Doubly Robust Estimation with Stabilized Weights for Binary Proximal Outcomes in Micro-Randomized Trials
Jinho Cha, Eunchan Cha
TL;DR
This work tackles estimating excursion effects in micro-randomized trials with binary proximal outcomes under small samples and extreme randomization. It introduces DR-EMEE, a doubly robust estimator that combines stabilized and truncated per-decision IPW with outcome regression, extendable to machine learning nuisance estimators via cross-fitting.

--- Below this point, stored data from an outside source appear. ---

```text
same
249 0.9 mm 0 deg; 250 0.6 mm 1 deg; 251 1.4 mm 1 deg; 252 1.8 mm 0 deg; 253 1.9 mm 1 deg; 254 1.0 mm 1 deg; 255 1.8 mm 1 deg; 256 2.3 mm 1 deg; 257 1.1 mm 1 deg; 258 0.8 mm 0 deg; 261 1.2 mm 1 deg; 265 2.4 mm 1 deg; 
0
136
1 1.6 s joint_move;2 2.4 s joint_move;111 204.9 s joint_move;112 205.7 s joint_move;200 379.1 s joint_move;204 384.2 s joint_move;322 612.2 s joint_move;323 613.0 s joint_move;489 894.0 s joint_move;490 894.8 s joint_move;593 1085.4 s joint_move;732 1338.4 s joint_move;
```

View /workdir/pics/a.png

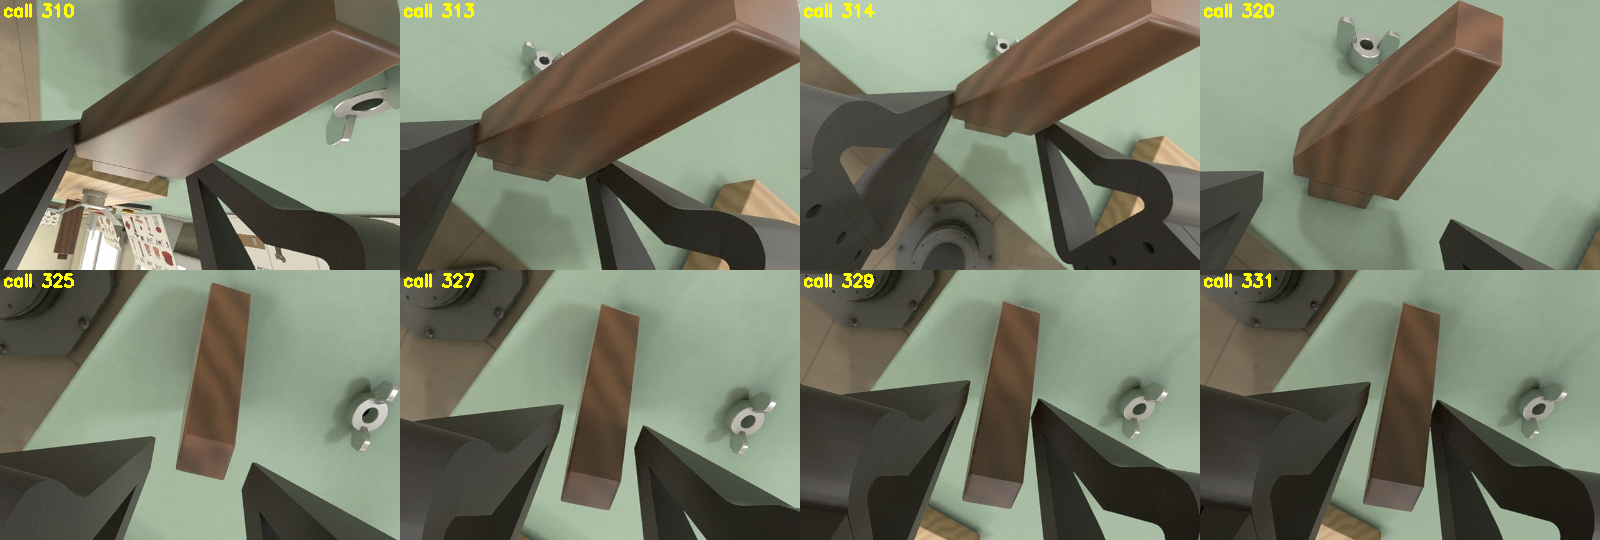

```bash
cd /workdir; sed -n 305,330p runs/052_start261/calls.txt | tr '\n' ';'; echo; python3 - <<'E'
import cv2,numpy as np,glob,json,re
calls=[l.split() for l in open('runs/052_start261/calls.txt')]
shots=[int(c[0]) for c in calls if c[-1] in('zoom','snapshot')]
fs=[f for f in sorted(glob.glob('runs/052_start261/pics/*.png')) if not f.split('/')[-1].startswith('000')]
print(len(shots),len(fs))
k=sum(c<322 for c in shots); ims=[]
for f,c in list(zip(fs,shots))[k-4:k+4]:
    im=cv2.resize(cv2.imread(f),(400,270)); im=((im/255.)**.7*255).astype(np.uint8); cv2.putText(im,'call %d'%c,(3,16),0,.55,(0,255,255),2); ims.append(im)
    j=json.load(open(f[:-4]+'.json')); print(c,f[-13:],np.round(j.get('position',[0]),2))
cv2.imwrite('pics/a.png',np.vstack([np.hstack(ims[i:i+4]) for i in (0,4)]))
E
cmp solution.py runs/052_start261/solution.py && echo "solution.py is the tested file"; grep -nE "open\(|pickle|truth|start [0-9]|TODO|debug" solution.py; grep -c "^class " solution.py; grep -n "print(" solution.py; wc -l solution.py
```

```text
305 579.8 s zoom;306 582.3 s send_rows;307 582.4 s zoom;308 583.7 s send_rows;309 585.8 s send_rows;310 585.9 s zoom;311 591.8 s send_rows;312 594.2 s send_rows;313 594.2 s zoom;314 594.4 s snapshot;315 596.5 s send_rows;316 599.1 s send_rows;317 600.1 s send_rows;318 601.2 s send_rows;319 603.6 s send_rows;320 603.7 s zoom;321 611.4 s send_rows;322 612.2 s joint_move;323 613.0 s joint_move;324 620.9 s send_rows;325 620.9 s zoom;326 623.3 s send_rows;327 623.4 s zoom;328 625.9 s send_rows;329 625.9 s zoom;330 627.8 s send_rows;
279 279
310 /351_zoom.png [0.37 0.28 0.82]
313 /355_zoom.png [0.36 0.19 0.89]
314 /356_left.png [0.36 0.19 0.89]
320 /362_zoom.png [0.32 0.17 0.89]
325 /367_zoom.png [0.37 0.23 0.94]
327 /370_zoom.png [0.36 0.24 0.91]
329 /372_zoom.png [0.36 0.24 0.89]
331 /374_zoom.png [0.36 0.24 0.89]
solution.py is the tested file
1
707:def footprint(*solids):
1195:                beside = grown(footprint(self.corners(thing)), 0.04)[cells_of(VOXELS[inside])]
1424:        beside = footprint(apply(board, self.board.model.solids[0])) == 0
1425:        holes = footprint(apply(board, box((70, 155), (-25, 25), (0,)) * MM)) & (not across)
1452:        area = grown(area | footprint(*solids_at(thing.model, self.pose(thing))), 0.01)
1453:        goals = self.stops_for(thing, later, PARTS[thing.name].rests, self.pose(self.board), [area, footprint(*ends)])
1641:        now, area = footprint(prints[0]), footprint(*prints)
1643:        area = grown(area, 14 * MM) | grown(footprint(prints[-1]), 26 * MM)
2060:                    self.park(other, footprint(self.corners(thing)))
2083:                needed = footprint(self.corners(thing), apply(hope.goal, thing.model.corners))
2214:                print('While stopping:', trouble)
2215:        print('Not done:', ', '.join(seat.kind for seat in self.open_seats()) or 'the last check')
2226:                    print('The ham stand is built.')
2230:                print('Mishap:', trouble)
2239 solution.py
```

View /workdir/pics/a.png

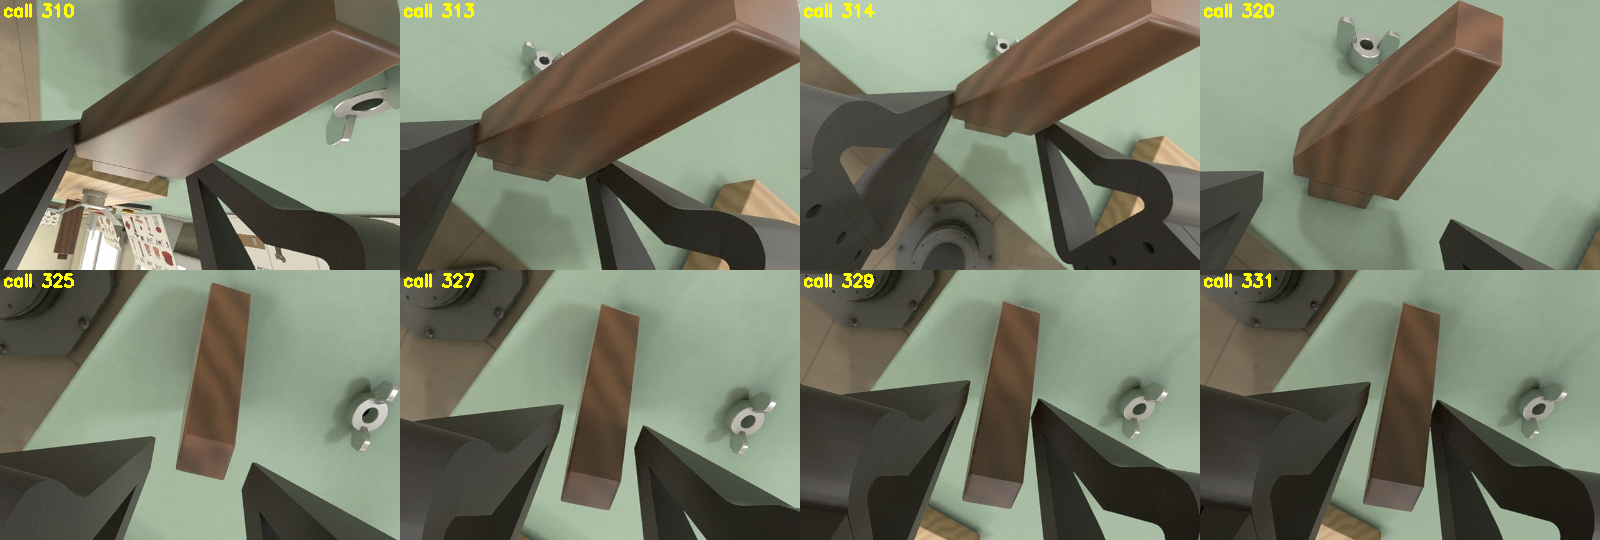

The authors prove double robustness, asymptotic normality, and semiparametric efficiency, along with finite-sample variance corrections and a projection-based variant DR-EMEE2. Through extensive simulations and real-data analyses (HeartSteps, PAMAP2, mHealth), DR-EMEE demonstrates reduced RMSE, improved coverage, and substantial efficiency gains over IPW and EMEE, validating its practical robustness for both randomized and observational MRT settings.
Abstract
Micro-randomized trials (MRTs) are increasingly used to evaluate mobile health interventions with binary proximal outcomes. Standard inverse probability weighting (IPW) estimators are unbiased but unstable in small samples or under extreme randomization. Estimated mean excursion effect (EMEE) improves efficiency but lacks double robustness. We propose a doubly robust EMEE (DR-EMEE) with stabilized and truncated weights, combining per-decision IPW and outcome regression. We prove double robustness, asymptotic efficiency, and provide finite-sample variance corrections, with extensions to machine learning nuisance estimators. In simulations, DR-EMEE reduces root mean squared error, improves coverage, and achieves up to twofold efficiency gains over IPW and five to ten percent over EMEE. Applications to HeartSteps, PAMAP2, and mHealth datasets confirm stable and efficient inference across both randomized and observational settings.